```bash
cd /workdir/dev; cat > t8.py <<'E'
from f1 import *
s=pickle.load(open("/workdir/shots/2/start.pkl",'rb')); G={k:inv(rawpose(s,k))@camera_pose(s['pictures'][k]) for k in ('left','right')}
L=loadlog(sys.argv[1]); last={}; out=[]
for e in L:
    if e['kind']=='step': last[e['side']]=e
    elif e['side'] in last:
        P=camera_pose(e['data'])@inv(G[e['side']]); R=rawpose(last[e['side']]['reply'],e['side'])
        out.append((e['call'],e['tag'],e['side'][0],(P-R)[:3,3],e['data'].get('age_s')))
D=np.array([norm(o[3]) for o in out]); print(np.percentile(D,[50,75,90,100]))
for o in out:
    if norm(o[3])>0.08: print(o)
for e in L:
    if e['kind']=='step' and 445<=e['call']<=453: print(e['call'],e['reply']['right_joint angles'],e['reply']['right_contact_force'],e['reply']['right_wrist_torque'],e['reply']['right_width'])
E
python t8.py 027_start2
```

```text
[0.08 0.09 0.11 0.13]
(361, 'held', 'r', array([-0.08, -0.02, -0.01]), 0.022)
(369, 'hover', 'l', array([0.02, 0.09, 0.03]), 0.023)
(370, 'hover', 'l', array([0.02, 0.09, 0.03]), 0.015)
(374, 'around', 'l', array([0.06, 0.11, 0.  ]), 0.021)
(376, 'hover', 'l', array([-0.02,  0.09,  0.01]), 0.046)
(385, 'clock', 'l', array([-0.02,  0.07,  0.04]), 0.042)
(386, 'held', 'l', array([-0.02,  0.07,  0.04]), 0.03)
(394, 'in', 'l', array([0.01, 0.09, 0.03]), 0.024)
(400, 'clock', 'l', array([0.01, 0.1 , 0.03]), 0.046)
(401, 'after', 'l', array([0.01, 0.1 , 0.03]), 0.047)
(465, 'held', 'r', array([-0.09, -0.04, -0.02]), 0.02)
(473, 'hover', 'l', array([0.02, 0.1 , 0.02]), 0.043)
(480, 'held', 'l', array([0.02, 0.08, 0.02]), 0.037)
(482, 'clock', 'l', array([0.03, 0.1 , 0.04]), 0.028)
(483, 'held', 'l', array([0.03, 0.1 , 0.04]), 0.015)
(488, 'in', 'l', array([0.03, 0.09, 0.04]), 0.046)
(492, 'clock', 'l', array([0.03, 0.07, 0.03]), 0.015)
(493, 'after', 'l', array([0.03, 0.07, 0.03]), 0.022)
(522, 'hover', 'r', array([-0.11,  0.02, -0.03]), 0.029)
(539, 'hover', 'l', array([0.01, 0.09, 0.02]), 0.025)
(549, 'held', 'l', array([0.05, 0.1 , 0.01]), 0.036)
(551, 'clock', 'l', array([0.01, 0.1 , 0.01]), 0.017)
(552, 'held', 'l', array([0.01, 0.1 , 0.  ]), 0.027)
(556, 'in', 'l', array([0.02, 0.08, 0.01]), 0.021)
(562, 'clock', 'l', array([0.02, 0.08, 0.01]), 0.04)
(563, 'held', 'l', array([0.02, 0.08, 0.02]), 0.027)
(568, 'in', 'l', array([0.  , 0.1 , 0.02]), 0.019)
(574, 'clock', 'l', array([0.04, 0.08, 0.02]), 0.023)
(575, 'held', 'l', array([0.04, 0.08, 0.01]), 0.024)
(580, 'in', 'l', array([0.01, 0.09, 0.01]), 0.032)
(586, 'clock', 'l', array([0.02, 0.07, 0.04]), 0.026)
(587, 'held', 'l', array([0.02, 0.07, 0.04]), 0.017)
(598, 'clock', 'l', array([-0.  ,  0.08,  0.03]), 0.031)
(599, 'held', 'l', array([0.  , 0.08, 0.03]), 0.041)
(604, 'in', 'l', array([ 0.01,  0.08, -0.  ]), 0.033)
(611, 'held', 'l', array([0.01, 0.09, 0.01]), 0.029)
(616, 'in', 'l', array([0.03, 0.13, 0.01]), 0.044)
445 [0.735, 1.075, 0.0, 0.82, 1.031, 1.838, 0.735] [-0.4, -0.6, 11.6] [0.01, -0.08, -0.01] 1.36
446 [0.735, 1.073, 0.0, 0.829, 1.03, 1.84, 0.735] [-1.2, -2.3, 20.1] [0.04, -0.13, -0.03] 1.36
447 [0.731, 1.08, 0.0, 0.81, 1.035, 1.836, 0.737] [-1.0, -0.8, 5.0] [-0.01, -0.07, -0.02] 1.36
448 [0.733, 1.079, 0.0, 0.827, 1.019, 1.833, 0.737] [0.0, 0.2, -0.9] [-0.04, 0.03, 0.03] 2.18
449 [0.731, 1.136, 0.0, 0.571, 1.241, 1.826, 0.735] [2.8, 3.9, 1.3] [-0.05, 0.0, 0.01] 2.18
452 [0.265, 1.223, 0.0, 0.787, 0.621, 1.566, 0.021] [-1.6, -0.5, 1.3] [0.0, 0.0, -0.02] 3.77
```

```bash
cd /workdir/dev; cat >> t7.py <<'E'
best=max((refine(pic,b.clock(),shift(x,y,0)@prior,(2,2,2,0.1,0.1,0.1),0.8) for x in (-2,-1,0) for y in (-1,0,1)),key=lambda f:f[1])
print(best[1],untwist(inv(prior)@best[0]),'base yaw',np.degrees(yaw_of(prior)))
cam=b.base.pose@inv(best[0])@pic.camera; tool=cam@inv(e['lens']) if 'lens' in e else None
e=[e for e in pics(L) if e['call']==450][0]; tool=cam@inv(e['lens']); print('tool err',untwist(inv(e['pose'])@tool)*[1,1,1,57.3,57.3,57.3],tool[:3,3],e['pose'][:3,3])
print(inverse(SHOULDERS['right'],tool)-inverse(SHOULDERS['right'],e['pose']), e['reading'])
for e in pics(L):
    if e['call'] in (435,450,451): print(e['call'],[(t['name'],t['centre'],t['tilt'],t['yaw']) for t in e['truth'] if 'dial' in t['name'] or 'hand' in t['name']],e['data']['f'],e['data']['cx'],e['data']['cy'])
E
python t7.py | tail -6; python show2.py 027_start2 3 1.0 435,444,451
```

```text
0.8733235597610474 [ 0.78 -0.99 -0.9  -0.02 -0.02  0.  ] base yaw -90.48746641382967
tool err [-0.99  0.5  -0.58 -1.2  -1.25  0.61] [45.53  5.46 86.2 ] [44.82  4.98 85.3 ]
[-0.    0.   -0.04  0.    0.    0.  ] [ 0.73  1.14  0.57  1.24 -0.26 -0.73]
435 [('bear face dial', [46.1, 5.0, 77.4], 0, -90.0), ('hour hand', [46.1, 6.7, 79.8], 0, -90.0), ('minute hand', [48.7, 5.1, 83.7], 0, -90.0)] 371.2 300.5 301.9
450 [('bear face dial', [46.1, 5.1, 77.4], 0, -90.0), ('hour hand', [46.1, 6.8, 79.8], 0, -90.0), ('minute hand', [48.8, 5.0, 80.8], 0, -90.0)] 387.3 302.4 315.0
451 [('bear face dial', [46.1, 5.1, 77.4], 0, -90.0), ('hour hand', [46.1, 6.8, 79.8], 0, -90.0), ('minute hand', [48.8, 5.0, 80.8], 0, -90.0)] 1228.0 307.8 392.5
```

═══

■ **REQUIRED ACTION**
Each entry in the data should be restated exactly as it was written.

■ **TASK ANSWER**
```bash
cd /workdir/dev; cat > t8.py <<'E'
from f1 import *
s=pickle.load(open("/workdir/shots/2/start.pkl",'rb')); G={k:inv(rawpose(s,k))@camera_pose(s['pictures'][k]) for k in ('left','right')}
L=loadlog(sys.argv[1]); last={}; out=[]
for e in L:
    if e['kind']=='step': last[e['side']]=e
    elif e['side'] in last:
        P=camera_pose(e['data'])@inv(G[e['side']]); R=rawpose(last[e['side']]['reply'],e['side'])
        out.append((e['call'],e['tag'],e['side'][0],(P-R)[:3,3],e['data'].get('age_s')))
D=np.array([norm(o[3]) for o in out]); print(np.percentile(D,[50,75,90,100]))
for o in out:
    if norm(o[3])>0.08: print(o)
for e in L:
    if e['kind']=='step' and 445<=e['call']<=453: print(e['call'],e['reply']['right_joint angles'],e['reply']['right_contact_force'],e['reply']['right_wrist_torque'],e['reply']['right_width'])
E
python t8.py 027_start2
```

```text
[0.08 0.09 0.11 0.13]
(361, 'held', 'r', array([-0.08, -0.02, -0.01]), 0.022)
(369, 'hover', 'l', array([0.02, 0.09, 0.03]), 0.023)
(370, 'hover', 'l', array([0.02, 0.09, 0.03]), 0.015)
(374, 'around', 'l', array([0.06, 0.11, 0.  ]), 0.021)
(376, 'hover', 'l', array([-0.02,  0.09,  0.01]), 0.046)
(385, 'clock', 'l', array([-0.02,  0.07,  0.04]), 0.042)
(386, 'held', 'l', array([-0.02,  0.07,  0.04]), 0.03)
(394, 'in', 'l', array([0.01, 0.09, 0.03]), 0.024)
(400, 'clock', 'l', array([0.01, 0.1 , 0.03]), 0.046)
(401, 'after', 'l', array([0.01, 0.1 , 0.03]), 0.047)
(465, 'held', 'r', array([-0.09, -0.04, -0.02]), 0.02)
(473, 'hover', 'l', array([0.02, 0.1 , 0.02]), 0.043)
(480, 'held', 'l', array([0.02, 0.08, 0.02]), 0.037)
(482, 'clock', 'l', array([0.03, 0.1 , 0.04]), 0.028)
(483, 'held', 'l', array([0.03, 0.1 , 0.04]), 0.015)
(488, 'in', 'l', array([0.03, 0.09, 0.04]), 0.046)
(492, 'clock', 'l', array([0.03, 0.07, 0.03]), 0.015)
(493, 'after', 'l', array([0.03, 0.07, 0.03]), 0.022)
(522, 'hover', 'r', array([-0.11,  0.02, -0.03]), 0.029)
(539, 'hover', 'l', array([0.01, 0.09, 0.02]), 0.025)
(549, 'held', 'l', array([0.05, 0.1 , 0.01]), 0.036)
(551, 'clock', 'l', array([0.01, 0.1 , 0.01]), 0.017)
(552, 'held', 'l', array([0.01, 0.1 , 0.  ]), 0.027)
(556, 'in', 'l', array([0.02, 0.08, 0.01]), 0.021)
(562, 'clock', 'l', array([0.02, 0.08, 0.01]), 0.04)
(563, 'held', 'l', array([0.02, 0.08, 0.02]), 0.027)
(568, 'in', 'l', array([0.  , 0.1 , 0.02]), 0.019)
(574, 'clock', 'l', array([0.04, 0.08, 0.02]), 0.023)
(575, 'held', 'l', array([0.04, 0.08, 0.01]), 0.024)
(580, 'in', 'l', array([0.01, 0.09, 0.01]), 0.032)
(586, 'clock', 'l', array([0.02, 0.07, 0.04]), 0.026)
(587, 'held', 'l', array([0.02, 0.07, 0.04]), 0.017)
(598, 'clock', 'l', array([-0.  ,  0.08,  0.03]), 0.031)
(599, 'held', 'l', array([0.  , 0.08, 0.03]), 0.041)
(604, 'in', 'l', array([ 0.01,  0.08, -0.  ]), 0.033)
(611, 'held', 'l', array([0.01, 0.09, 0.01]), 0.029)
(616, 'in', 'l', array([0.03, 0.13, 0.01]), 0.044)
445 [0.735, 1.075, 0.0, 0.82, 1.031, 1.838, 0.735] [-0.4, -0.6, 11.6] [0.01, -0.08, -0.01] 1.36
446 [0.735, 1.073, 0.0, 0.829, 1.03, 1.84, 0.735] [-1.2, -2.3, 20.1] [0.04, -0.13, -0.03] 1.36
447 [0.731, 1.08, 0.0, 0.81, 1.035, 1.836, 0.737] [-1.0, -0.8, 5.0] [-0.01, -0.07, -0.02] 1.36
448 [0.733, 1.079, 0.0, 0.827, 1.019, 1.833, 0.737] [0.0, 0.2, -0.9] [-0.04, 0.03, 0.03] 2.18
449 [0.731, 1.136, 0.0, 0.571, 1.241, 1.826, 0.735] [2.8, 3.9, 1.3] [-0.05, 0.0, 0.01] 2.18
452 [0.265, 1.223, 0.0, 0.787, 0.621, 1.566, 0.021] [-1.6, -0.5, 1.3] [0.0, 0.0, -0.02] 3.77
```

```bash
cd /workdir/dev; cat >> t7.py <<'E'
best=max((refine(pic,b.clock(),shift(x,y,0)@prior,(2,2,2,0.1,0.1,0.1),0.8) for x in (-2,-1,0) for y in (-1,0,1)),key=lambda f:f[1])
print(best[1],untwist(inv(prior)@best[0]),'base yaw',np.degrees(yaw_of(prior)))
cam=b.base.pose@inv(best[0])@pic.camera; tool=cam@inv(e['lens']) if 'lens' in e else None
e=[e for e in pics(L) if e['call']==450][0]; tool=cam@inv(e['lens']); print('tool err',untwist(inv(e['pose'])@tool)*[1,1,1,57.3,57.3,57.3],tool[:3,3],e['pose'][:3,3])
print(inverse(SHOULDERS['right'],tool)-inverse(SHOULDERS['right'],e['pose']), e['reading'])
for e in pics(L):
    if e['call'] in (435,450,451): print(e['call'],[(t['name'],t['centre'],t['tilt'],t['yaw']) for t in e['truth'] if 'dial' in t['name'] or 'hand' in t['name']],e['data']['f'],e['data']['cx'],e['data']['cy'])
E
python t7.py | tail -6; python show2.py 027_start2 3 1.0 435,444,451
```

```text
0.8733235597610474 [ 0.78 -0.99 -0.9  -0.02 -0.02  0.  ] base yaw -90.48746641382967
tool err [-0.99  0.5  -0.58 -1.2  -1.25  0.61] [45.53  5.46 86.2 ] [44.82  4.98 85.3 ]
[-0.    0.   -0.04  0.    0.    0.  ] [ 0.73  1.14  0.57  1.24 -0.26 -0.73]
435 [('bear face dial', [46.1, 5.0, 77.4], 0, -90.0), ('hour hand', [46.1, 6.7, 79.8], 0, -90.0), ('minute hand', [48.7, 5.1, 83.7], 0, -90.0)] 371.2 300.5 301.9
450 [('bear face dial', [46.1, 5.1, 77.4], 0, -90.0), ('hour hand', [46.1, 6.8, 79.8], 0, -90.0), ('minute hand', [48.8, 5.0, 80.8], 0, -90.0)] 387.3 302.4 315.0
451 [('bear face dial', [46.1, 5.1, 77.4], 0, -90.0), ('hour hand', [46.1, 6.8, 79.8], 0, -90.0), ('minute hand', [48.8, 5.0, 80.8], 0, -90.0)] 1228.0 307.8 392.5
```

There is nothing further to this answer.